6. We have carefully considered the rival submissions. We find that there is great force in the contention of the learned DR. In the case of Mangalore Chemicals and Fertilizers (supra), the issue before the Tribunal was the classification of carbon dioxide in impure form which was sold to another party. The Tribunal has held that semi-finished carbon dioxide is separate goods on which duty is chargeable under T.I. 14H of the Schedule to the erstwhile Tariff. The Tribunal has held that the carbon dioxide was classifiable under that heading irrespective of the percentage of purity. On the other hand, the judgment of the Hon'ble Supreme Court proceeds on the basis that the Tribunal should not have ignored the Trade Notice issued in September, 1981 to the effect that CO2 is not conforming to marketable grade as per ISI specification, is classifiable under T.I. 68 of the erstwhile Central Excise Tariff and not under T.I. 14H. The Supreme Court took the view that the Tribunal should not have ignored the Trade Notice of 1981 (No. 83/81) and the Supreme Court has held that the Tribunal also failed to notice that the earlier tariff advice was in force at the time when the proceeding was pending before the Assistant Commissioner and also when the Appellate Collector set aside the order of the Assistant Collector and gave relief to the assessees. The Supreme Court has therefore, set aside the Tribunal's order and restored the order of the Collector (Appeals) based upon the Trade Notice No. 220/81. Para 15 of the Hon'ble Supreme Court which is relevant is reproduced below.

"15. One aspect deserves to be noticed in this context. The earlier tariff advice No. 83/81 on the basis of which Trade Notice No. 220/81 was issued by the Collector of Central Excise and Customs is binding on the department. It should be given effect to. There is no material on record to show that this has been rescinded or departed from, and even so, to what extent. Even assuming that the later tariff advice No. 6/85 has taken a different view - about which there is no positive material - the facts point out that the concerned department itself was having considerable doubts about the matter. The position was not free from doubt. It was far from clear. In such a case, where two opinions are possible, the assessee should be given the benefit of doubt and that opinion which is in its favour should be given effect to. In the light of the above, it is unnecessary to adjudicate the Other points involved in the appeal on merits."

7. From the above, we are of the view that the decision of the Tribunal in the case of Mangalore Chemicals case which is squarely on the issue of classification of impure gas, is directly applicable to the present case and therefore, following the ratio thereof, we hold that the item in question is classifiable under T.I. 14H for the period upto 28-2-1986. For the period subsequent to 1-3-1986, on a query from the Bench, the learned Counsel stated that if the view is taken that the impure gas is excisable, then it would be covered by Tariff Heading 2811.10 of the Schedule to the Central Excise Tariff Advice, 1985 which covers Carbon dioxide.

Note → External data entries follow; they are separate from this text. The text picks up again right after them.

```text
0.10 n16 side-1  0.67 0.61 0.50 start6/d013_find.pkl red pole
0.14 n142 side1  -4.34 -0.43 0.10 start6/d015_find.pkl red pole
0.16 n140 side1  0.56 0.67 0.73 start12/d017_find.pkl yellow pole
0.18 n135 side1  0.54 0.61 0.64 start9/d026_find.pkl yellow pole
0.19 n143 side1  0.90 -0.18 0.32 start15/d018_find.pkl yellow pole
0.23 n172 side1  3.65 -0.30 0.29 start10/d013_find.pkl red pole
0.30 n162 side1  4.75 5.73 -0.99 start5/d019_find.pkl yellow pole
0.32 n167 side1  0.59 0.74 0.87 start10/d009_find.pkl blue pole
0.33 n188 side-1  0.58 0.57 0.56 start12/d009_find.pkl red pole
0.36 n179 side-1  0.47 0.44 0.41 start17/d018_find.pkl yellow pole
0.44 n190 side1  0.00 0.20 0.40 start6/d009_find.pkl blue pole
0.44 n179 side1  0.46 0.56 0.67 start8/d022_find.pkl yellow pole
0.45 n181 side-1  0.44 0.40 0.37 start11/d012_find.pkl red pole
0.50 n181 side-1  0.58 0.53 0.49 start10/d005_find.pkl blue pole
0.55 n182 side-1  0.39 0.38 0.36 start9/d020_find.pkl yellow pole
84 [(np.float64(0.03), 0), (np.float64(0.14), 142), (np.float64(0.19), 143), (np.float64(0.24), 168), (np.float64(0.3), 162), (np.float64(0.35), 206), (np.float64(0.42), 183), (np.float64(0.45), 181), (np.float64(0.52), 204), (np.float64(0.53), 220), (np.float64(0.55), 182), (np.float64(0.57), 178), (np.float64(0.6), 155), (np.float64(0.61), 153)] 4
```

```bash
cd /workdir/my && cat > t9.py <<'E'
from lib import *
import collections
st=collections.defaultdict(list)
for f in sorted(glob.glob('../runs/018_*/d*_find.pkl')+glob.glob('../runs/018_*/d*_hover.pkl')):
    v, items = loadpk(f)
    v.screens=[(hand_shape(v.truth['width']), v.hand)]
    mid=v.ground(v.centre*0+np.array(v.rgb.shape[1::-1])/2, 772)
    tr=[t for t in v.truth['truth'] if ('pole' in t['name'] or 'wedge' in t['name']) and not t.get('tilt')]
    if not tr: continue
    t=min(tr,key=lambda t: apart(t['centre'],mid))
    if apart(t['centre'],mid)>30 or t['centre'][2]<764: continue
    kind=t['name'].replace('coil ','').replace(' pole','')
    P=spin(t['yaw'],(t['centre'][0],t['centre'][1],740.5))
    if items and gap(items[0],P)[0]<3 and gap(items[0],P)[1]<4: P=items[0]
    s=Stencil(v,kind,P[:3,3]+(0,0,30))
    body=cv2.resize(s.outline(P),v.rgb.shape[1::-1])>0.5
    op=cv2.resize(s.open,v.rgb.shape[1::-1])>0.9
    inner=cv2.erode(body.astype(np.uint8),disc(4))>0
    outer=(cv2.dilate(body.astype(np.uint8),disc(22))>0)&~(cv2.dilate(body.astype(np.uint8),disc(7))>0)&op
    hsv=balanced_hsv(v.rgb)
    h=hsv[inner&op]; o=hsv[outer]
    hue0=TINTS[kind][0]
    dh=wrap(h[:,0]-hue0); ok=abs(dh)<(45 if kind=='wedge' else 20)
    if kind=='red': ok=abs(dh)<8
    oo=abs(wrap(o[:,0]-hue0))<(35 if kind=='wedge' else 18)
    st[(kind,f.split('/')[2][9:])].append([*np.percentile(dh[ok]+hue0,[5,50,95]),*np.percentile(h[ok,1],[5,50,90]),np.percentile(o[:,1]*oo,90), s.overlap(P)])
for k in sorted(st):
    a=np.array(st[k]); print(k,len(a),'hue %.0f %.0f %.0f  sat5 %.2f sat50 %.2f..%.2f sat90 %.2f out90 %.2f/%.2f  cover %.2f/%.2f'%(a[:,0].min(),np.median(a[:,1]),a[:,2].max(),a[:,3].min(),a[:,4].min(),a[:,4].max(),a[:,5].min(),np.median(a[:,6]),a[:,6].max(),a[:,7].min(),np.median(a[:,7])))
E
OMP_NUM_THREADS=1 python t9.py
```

8. We therefore, see no infirmity in the orders of the Collector holding that the impure gases in question falls for classification under Heading 2811.10 of the Schedule to the Central Excise Tariff Act, 1985 for the period covered by the three appeals namely March to June, 1988, June, 1988 to November, 1988 and September, 1989 to 31st January, 1990. The duty demand is upheld in all the three cases. On a totality of the facts and circumstances of the case, and further having regard to the fact that the appellant is a Government concern, we are of the view that penalty is not warranted and accordingly set aside the penalty in all the three cases. Subject to the above modification, the impugned orders are upheld and the appeals rejected.